Americans knew JonBenet only in death
(AP)
Updated: 2006-08-17 15:06

Boulder, Colo. - Most Americans knew JonBenet Ramsey only in death, as the blonde-haired little girl in the ruffled pink cowgirl outfit, bouncing across the stage with a million-dollar smile.

This undated family handout photo shows JonBenet Ramsey. A former schoolteacher was arrested Wednesday Aug. 16, 2006 in Thailand in the slaying of 6-year-old beauty queen JonBenet Ramsey _ a surprise breakthrough in a lurid, decade-old murder case some feared would never be solved. Federal officials, speaking on condition of anonymity, identified the suspect as John Mark Karr, a 42-year-old American, and one law enforcement official told The Associated Press that Boulder police had tracked him down online. (AP Photo
This undated family handout photo shows JonBenet Ramsey. A former schoolteacher was arrested Wednesday August 16, 2006 in Thailand in the slaying of 6-year-old beauty queen JonBenet Ramsey, a surprise breakthrough in a lurid, decade-old murder case some feared would never be solved.  [AP Photo]
"I want to be a cowboy sweetheart," she sang, with a white hat atop her moussed, golden curls.

The performance captured on video was played around the world after the 6-year-old beauty pageant competitor was found strangled and beaten on December 26, 1996. The images persisted on TV talk shows for years afterward, helping feed theories about her killer.

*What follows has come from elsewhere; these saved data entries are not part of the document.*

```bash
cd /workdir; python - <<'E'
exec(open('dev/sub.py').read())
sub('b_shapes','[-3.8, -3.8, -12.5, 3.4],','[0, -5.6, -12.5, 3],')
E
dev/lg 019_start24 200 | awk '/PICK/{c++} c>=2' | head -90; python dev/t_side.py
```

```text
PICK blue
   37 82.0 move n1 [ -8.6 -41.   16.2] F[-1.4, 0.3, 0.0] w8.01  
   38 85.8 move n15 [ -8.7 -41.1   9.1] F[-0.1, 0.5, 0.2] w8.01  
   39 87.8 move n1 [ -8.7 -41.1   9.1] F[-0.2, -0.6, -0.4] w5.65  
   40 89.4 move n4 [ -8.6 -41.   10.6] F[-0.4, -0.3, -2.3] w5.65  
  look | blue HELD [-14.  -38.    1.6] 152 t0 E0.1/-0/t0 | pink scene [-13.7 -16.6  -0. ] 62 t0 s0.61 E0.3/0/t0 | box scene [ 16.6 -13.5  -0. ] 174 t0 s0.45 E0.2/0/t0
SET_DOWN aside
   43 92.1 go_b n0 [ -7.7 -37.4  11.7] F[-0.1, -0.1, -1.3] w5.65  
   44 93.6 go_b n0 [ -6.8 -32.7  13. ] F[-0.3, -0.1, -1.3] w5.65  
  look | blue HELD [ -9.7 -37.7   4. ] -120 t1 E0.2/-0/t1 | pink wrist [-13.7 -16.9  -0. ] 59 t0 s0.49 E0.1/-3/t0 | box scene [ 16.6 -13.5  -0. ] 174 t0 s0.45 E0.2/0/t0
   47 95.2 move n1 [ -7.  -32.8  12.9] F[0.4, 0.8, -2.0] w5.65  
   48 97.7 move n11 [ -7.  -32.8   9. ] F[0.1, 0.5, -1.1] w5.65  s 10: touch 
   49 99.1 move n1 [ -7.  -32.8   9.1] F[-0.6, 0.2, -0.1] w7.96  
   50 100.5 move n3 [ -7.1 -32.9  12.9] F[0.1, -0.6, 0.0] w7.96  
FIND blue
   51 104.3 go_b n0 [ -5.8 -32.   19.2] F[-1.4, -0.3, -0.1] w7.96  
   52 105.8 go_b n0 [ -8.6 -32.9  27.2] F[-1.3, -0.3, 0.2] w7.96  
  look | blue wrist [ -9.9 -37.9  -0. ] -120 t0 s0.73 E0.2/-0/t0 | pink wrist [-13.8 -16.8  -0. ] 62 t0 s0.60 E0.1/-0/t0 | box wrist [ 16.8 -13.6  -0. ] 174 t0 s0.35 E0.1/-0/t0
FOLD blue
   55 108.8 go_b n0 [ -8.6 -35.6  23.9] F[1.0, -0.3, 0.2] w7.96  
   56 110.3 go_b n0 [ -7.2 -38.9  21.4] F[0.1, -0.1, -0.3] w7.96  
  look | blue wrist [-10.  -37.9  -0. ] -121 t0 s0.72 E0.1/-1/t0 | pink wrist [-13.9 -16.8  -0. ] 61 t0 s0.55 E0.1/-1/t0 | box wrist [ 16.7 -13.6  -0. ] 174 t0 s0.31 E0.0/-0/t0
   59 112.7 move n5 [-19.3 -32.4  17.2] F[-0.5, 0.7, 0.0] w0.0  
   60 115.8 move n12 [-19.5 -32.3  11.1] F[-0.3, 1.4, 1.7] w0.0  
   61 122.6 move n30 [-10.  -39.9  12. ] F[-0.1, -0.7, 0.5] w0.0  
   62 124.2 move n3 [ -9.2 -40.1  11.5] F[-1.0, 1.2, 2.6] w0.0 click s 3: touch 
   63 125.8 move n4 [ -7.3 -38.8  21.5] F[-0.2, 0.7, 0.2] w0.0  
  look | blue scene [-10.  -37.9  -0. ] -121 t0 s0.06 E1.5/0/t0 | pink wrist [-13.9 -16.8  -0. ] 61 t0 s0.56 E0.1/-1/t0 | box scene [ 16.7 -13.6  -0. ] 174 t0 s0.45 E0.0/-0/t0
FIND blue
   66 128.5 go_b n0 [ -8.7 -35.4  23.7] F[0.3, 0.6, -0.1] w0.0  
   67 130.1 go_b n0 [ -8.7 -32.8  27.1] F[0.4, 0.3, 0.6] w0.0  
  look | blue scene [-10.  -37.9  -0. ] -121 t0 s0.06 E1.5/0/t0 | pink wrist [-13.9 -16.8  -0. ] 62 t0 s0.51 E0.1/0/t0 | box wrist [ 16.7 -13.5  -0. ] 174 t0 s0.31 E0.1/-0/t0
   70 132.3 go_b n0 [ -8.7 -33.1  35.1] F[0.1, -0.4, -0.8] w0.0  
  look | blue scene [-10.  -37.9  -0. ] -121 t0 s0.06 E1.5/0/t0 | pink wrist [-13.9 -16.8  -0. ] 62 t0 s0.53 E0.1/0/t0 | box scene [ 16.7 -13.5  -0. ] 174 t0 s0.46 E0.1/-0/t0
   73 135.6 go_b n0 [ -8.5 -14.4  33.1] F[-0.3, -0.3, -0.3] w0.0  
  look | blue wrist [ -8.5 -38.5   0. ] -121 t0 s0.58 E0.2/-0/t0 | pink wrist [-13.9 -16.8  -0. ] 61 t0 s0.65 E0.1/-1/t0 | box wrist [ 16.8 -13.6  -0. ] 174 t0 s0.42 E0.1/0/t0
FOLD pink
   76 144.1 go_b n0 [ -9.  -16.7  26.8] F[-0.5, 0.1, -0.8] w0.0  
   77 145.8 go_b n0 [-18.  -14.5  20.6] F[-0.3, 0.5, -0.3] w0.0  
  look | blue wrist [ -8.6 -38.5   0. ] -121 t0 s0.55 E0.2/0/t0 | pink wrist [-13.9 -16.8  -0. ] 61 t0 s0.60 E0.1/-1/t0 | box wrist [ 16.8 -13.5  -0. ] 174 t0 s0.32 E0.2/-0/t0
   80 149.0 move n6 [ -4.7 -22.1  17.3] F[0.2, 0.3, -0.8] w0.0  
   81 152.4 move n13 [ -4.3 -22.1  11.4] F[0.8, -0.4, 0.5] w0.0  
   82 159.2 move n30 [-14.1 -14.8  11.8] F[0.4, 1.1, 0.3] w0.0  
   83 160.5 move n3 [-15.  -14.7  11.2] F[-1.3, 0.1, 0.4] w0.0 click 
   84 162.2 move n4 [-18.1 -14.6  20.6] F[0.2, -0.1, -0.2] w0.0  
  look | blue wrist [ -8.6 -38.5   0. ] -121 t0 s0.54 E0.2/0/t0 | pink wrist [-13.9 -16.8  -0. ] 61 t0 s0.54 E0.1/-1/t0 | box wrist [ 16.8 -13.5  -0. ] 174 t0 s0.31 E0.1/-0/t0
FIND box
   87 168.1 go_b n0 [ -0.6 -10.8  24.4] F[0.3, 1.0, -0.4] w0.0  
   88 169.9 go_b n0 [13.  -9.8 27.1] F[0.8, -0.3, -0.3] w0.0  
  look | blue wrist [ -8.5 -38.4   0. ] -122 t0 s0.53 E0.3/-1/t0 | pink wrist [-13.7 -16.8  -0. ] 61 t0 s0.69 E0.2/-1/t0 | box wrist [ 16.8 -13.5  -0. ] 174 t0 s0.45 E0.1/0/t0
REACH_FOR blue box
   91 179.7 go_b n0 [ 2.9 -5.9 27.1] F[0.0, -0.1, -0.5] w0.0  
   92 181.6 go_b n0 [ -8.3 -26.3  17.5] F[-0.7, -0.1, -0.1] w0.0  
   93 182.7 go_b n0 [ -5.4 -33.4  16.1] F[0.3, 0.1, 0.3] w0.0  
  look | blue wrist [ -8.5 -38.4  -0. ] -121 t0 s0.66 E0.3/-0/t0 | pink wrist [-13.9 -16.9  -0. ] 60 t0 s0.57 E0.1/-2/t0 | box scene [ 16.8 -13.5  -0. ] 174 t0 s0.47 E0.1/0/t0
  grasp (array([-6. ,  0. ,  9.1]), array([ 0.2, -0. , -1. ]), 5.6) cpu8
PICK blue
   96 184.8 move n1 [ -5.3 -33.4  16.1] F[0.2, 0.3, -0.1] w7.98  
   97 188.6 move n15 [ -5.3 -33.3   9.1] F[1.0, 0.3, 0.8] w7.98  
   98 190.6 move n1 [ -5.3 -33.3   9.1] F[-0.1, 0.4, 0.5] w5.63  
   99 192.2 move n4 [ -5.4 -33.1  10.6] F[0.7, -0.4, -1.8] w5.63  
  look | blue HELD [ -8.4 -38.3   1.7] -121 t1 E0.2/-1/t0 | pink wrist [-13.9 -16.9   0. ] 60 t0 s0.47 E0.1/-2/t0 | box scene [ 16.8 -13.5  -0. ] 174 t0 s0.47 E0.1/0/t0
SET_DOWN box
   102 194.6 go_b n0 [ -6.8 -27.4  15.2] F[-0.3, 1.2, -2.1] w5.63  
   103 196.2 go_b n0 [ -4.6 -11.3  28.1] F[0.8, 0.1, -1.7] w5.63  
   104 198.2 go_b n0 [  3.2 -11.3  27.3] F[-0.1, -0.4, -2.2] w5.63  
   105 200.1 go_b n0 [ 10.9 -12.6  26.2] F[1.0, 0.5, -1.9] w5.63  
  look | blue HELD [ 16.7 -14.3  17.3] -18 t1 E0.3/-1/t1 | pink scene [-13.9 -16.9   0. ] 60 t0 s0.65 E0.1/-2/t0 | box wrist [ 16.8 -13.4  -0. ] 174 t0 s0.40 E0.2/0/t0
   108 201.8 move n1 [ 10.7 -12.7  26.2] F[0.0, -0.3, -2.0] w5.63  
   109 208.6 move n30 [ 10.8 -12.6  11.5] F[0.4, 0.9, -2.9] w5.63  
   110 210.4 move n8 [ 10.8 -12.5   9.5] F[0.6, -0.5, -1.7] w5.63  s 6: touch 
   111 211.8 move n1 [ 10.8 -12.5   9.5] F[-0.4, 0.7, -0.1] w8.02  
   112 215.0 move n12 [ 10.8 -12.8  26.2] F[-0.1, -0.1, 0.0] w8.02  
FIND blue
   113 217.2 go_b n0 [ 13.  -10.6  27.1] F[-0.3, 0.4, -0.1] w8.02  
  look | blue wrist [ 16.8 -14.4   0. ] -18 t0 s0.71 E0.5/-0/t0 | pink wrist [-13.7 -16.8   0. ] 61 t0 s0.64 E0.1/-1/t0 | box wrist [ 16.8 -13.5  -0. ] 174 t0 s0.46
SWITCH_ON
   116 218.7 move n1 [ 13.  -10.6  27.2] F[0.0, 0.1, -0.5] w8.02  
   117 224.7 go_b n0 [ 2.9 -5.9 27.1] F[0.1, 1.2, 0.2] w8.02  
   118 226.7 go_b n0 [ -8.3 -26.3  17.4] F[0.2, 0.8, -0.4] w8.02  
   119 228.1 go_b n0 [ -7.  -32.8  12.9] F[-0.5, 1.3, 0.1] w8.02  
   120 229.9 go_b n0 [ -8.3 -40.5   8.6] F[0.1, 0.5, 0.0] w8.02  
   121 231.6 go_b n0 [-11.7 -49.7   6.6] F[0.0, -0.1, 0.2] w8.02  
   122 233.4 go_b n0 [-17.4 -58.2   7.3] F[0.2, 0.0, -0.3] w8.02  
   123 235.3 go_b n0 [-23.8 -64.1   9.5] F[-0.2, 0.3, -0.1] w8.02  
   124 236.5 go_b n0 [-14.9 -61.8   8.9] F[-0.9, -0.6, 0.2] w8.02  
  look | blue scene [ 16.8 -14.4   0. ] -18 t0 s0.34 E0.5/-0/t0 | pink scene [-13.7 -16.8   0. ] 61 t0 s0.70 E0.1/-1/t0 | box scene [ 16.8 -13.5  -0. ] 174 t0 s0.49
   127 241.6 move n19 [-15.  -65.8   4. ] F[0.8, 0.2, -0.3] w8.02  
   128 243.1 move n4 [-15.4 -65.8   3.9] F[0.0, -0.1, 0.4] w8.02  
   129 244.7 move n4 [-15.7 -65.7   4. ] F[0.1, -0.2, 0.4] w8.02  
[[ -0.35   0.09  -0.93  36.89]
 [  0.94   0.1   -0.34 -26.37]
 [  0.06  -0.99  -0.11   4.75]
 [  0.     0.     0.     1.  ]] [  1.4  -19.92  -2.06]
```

On Wednesday, authorities in Thailand arrested a man suspected in her slaying. The district attorney disclosed no details, but the Ramsey family's attorney in Atlanta said the suspect was a schoolteacher who once lived in nearby Conyers, Ga. The family attorney, Lin Wood, refused to say if the Ramseys knew him.

JonBenet was born in Atlanta on August 6, 1990, to John Bennett Ramsey, a successful business executive, and his second wife, Patsy, a onetime Miss West Virginia. The family lived in the suburb of Dunwoody for several years before moving to Colorado in 1991. The couple moved back to Atlanta after their daughter's slaying.

JonBenet was named after her father, with the name pronounced in a French-inspired manner as "zhawn-ben-AY," and spent most of her life in the liberal mountain town of Boulder.

JonBenet made the honor roll at her elementary school the month before she died, and attended a local Episcopal church. Family and friends described her as an inquisitive, giving child who loved Shirley Temple movies.

In the last year of her life, JonBenet followed her mother's footsteps into beauty pageants. After her death, the world took a closer look at the children's beauty pageant circuit, where youngsters parade in makeup and elaborate hairstyles, sometimes when they are barely out of diapers.

She learned how to walk, gesture and perform, and collected a wardrobe of elaborate costumes, including that of a Las Vegas showgirl and a cowgirl. Although JonBenet loved to perform, family and friends said the competitions did not rule her life.

In her last months, JonBenet charmed judges into awarding her numerous beauty pageant titles, including Little Miss Colorado, America's Royale Miss and National Tiny Miss Beauty.

As they traveled to competitions, mother and daughter would sing their favorite song, a tune from "Gypsy," a musical and movie about a mother obsessed with making her daughter a star.

"Wherever we go, whatever we do, we're gonna get through it together," they would sing, a minister told mourners at JonBenet's funeral.

JonBenet was buried in Marietta, Ga., next to the grave of her half sister, Elizabeth Ramsey, 22, who died in a car crash in Ohio in 1992. In the coffin, she was dressed in a beauty pageant dress and tiara, with a stuffed toy animal in her arms.